The noise heard coming from the Spurs’ practice facility Wednesday was the sound of trailblazing Becky Hammon shattering another glass ceiling.
An assistant coach with the Silver and Black since 2014, when she ended her stellar career as one of the best players in WNBA history, Hammon was promoted by Gregg Popovich to fill the coaching position vacated by James Borrego.
Borrego left the Spurs last month after he was named head coach of the Charlotte Hornets. Hammon, 41, will move to the front row on the team’s bench, alongside Popovich and assistant coaches Ettore Messina and Ime Udoka, during games.
Hammon, one of six assistant coaches on Popovich’s staff last season, spent her first four seasons as an assistant in the row behind Popovich, Ettore, Borrego, and Udoka.
It should go without saying, but we’ll say it anyway just to be clear: Kudos to Gregg Popovich for having the vision to hire Hammon in the first place.
The Spurs have been one of the model franchises in American pro sports for the past two decades because Popovich has never hesitated to think outside the proverbial box. And let’s face it: Hiring a woman to coach in the NBA still goes against convention in 2018.
In Hammon, Popovich saw a former player with a high basketball IQ who had the potential to be a good coach. Period.
That Hammon is a woman was irrelevant in the calculus.
Hammon made history in August 2014 when Popovich hired her, becoming the first woman to land a job in the NBA as a full-time assistant coach. It didn’t take Hammon long to prove she had the chops to coach NBA players. She made history again in July 2015 when she became the first female coach to serve as a head coach in the NBA Summer League, leading the Spurs to the Las Vegas title.
That success prompted talk that Hammon someday could become the first female head coach in the NBA. She interviewed for the Milwaukee Bucks job last month and was a candidate for the men’s basketball job at Colorado State, her alma mater. Hammon withdrew her name from consideration for the CSU position in March. She also turned down an offer in the spring of 2017 to coach the University of Florida women.
Hammon starred in the WNBA as a point guard for 16 seasons, the last eight with the San Antonio Stars, before retiring in 2014. A self-described “gym rat” who was born and raised in Rapid City, S.D., Hammon quickly became a fan favorite in San Antonio with her grit, outstanding play and unbridled passion for basketball.
In an open letter he penned last month for The Players’ Tribune, Spurs center Pau Gasol dispelled the notion that Popovich hired Hammon just to be innovative.
"Would you really expect Coach Pop to develop his staff any differently than he develops his players? Of course not," Gasol wrote. "Pop's only standard for doing anything is whether it'll help us in just one way . . . and it isn't getting good p.r. It's getting W's. And getting those W's The Spurs Way."
After watching Hammon coach and interact with Spurs players the past four seasons, I believe it’s only a matter of time before she breaks another glass ceiling.
Gasol gave Hammon a ringing endorsement in his open letter for the Players’ Tribune.

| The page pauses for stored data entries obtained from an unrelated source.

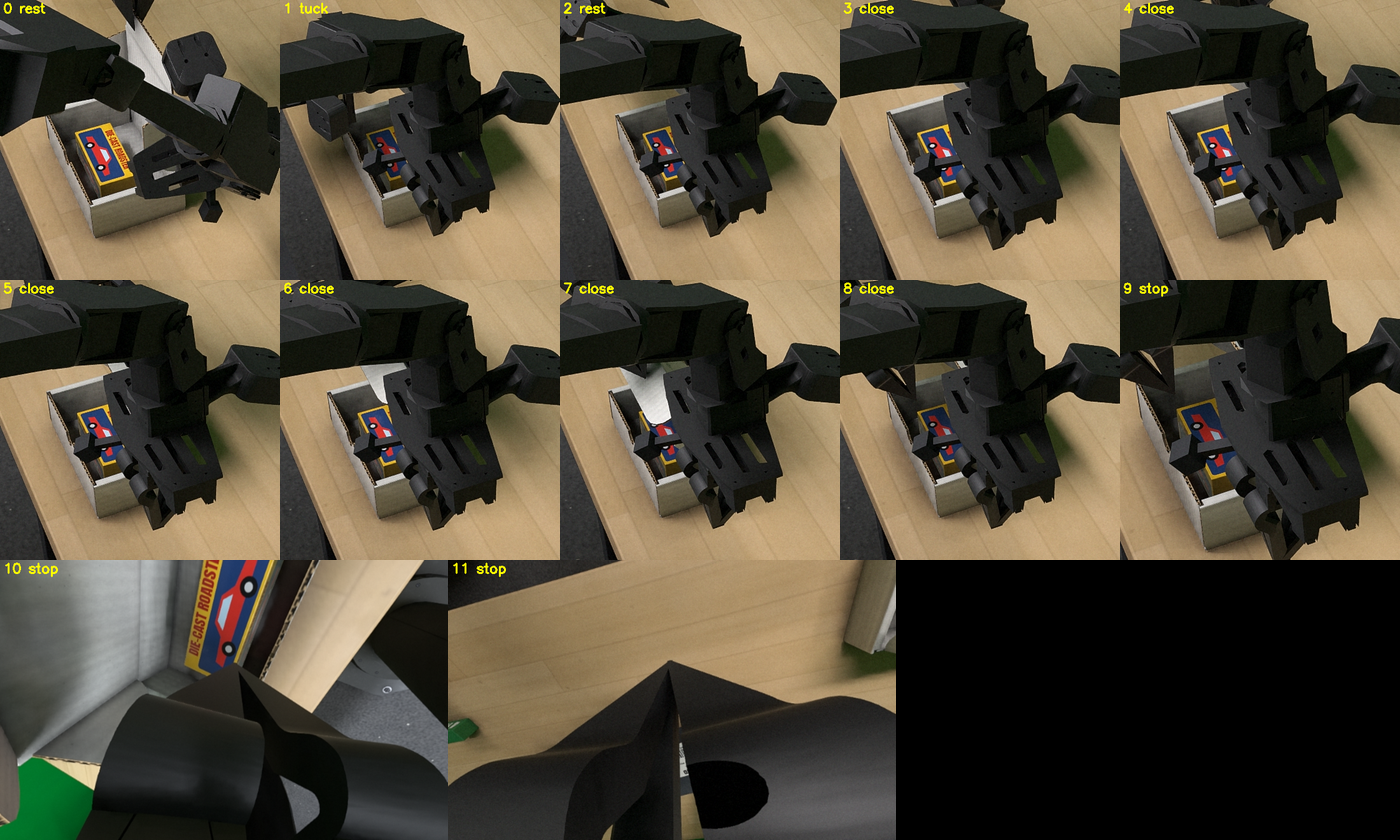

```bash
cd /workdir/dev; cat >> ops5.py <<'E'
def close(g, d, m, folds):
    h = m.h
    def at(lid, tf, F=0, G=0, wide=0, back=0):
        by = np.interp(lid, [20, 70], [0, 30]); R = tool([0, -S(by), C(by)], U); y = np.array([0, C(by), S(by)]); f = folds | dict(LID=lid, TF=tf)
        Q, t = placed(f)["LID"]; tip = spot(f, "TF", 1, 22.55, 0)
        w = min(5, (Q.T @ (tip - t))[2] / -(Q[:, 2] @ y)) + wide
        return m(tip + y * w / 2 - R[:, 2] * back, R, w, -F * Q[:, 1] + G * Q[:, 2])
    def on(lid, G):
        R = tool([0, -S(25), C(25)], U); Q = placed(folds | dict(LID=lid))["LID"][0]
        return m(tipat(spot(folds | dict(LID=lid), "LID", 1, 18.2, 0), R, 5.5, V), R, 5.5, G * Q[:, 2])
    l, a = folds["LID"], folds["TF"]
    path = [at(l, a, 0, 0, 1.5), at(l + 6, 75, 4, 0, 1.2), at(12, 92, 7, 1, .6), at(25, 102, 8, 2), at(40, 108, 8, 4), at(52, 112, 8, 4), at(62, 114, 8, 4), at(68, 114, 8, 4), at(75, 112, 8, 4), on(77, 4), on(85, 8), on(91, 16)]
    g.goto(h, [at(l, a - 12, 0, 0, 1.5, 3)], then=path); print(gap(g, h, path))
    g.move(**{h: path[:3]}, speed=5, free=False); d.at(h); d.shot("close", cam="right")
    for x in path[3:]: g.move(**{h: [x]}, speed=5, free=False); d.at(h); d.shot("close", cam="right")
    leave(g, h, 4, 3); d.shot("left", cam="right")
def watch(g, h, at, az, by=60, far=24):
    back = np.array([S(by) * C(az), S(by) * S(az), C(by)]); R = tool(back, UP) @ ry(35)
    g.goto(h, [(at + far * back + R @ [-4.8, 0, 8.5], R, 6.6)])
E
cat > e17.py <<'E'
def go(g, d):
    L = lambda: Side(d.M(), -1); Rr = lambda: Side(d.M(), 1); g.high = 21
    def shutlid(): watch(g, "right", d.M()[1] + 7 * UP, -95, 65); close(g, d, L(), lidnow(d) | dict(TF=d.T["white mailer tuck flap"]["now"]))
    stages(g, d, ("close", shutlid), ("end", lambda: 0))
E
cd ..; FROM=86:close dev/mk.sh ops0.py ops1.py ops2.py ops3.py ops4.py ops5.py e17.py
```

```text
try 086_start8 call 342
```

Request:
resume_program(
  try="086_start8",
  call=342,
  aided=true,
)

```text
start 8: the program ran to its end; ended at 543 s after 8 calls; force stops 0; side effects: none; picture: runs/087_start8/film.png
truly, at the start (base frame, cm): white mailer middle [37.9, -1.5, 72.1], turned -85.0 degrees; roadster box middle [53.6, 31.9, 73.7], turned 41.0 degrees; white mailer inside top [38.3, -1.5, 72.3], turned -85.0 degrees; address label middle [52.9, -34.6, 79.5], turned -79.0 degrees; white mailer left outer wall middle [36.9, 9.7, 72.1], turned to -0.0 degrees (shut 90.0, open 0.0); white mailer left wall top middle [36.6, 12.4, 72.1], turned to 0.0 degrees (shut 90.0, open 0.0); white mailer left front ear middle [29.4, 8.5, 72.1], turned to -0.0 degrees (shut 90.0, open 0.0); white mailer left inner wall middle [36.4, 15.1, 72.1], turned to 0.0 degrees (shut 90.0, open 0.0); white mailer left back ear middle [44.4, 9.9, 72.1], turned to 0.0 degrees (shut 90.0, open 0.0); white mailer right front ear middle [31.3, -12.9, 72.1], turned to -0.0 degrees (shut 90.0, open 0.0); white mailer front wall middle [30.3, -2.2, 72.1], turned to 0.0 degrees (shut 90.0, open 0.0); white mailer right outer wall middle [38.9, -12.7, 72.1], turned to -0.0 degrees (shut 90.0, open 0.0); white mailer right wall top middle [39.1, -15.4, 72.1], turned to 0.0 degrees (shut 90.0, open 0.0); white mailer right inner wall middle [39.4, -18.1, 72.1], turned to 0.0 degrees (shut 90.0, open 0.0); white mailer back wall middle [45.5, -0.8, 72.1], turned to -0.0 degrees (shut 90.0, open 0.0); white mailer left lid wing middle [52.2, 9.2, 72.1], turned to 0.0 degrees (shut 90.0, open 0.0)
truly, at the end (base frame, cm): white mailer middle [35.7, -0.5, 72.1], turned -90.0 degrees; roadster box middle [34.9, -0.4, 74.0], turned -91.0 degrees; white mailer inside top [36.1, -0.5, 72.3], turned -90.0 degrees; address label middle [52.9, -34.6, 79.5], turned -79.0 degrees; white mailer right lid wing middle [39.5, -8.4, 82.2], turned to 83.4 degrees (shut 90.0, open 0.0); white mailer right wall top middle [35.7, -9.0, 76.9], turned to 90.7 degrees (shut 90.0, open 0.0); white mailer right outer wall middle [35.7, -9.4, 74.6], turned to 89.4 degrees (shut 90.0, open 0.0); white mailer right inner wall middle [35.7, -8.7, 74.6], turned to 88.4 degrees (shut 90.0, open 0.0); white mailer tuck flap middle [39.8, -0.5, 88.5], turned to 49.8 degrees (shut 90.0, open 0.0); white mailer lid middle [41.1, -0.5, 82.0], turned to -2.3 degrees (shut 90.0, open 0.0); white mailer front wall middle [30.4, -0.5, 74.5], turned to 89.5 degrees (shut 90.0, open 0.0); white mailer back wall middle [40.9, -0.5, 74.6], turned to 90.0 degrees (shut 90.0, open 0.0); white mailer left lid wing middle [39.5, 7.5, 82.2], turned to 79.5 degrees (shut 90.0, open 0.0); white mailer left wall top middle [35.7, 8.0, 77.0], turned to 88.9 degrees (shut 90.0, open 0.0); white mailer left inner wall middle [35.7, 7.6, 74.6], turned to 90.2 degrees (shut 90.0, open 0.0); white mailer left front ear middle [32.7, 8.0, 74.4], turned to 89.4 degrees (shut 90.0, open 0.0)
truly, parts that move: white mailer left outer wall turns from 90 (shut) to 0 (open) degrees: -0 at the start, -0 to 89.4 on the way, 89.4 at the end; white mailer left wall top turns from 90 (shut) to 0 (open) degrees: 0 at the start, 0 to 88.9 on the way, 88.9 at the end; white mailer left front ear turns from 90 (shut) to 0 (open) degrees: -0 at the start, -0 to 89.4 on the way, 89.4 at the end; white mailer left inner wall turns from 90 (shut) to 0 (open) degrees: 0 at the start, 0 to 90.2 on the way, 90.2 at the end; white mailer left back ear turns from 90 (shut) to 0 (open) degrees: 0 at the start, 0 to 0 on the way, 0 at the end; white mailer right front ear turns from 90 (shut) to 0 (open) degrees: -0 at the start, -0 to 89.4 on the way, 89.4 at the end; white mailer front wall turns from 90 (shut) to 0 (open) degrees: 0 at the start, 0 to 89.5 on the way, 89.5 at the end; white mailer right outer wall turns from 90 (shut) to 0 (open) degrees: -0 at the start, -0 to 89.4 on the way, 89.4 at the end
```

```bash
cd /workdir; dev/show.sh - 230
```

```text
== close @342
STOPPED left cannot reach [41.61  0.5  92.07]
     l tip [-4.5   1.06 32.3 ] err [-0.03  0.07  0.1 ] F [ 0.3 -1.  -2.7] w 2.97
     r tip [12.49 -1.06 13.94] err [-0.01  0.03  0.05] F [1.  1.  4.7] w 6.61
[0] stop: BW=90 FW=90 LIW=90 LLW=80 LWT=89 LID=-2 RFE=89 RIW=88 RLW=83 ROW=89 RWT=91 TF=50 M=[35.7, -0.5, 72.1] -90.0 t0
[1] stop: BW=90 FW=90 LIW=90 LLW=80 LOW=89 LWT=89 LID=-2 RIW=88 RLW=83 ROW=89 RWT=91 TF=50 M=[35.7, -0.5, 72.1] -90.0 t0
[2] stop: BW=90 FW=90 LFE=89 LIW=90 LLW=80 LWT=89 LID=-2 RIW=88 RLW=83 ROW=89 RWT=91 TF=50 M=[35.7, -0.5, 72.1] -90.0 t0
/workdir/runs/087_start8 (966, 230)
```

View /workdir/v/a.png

"I've played with some of the best players of this generation . . . and I've played under two of the sharpest minds in the history of sports, in Phil Jackson and Gregg Popovich," Gasol wrote. "And I'm telling you: Becky Hammon can coach. I'm not saying she can coach pretty well. I'm not saying she can coach enough to get by. I'm not saying she can coach almost at the level of the NBA's male coaches. I'm saying: Becky Hammon can coach NBA basketball. Period."
Popovich told the New Yorker’s Louisa Thomas this spring that "it's going to take somebody who has some guts, some imagination, and is not driven by old standards and old forms" to hire Hammon.
The sound of the glass breaking will let us know when that moment comes.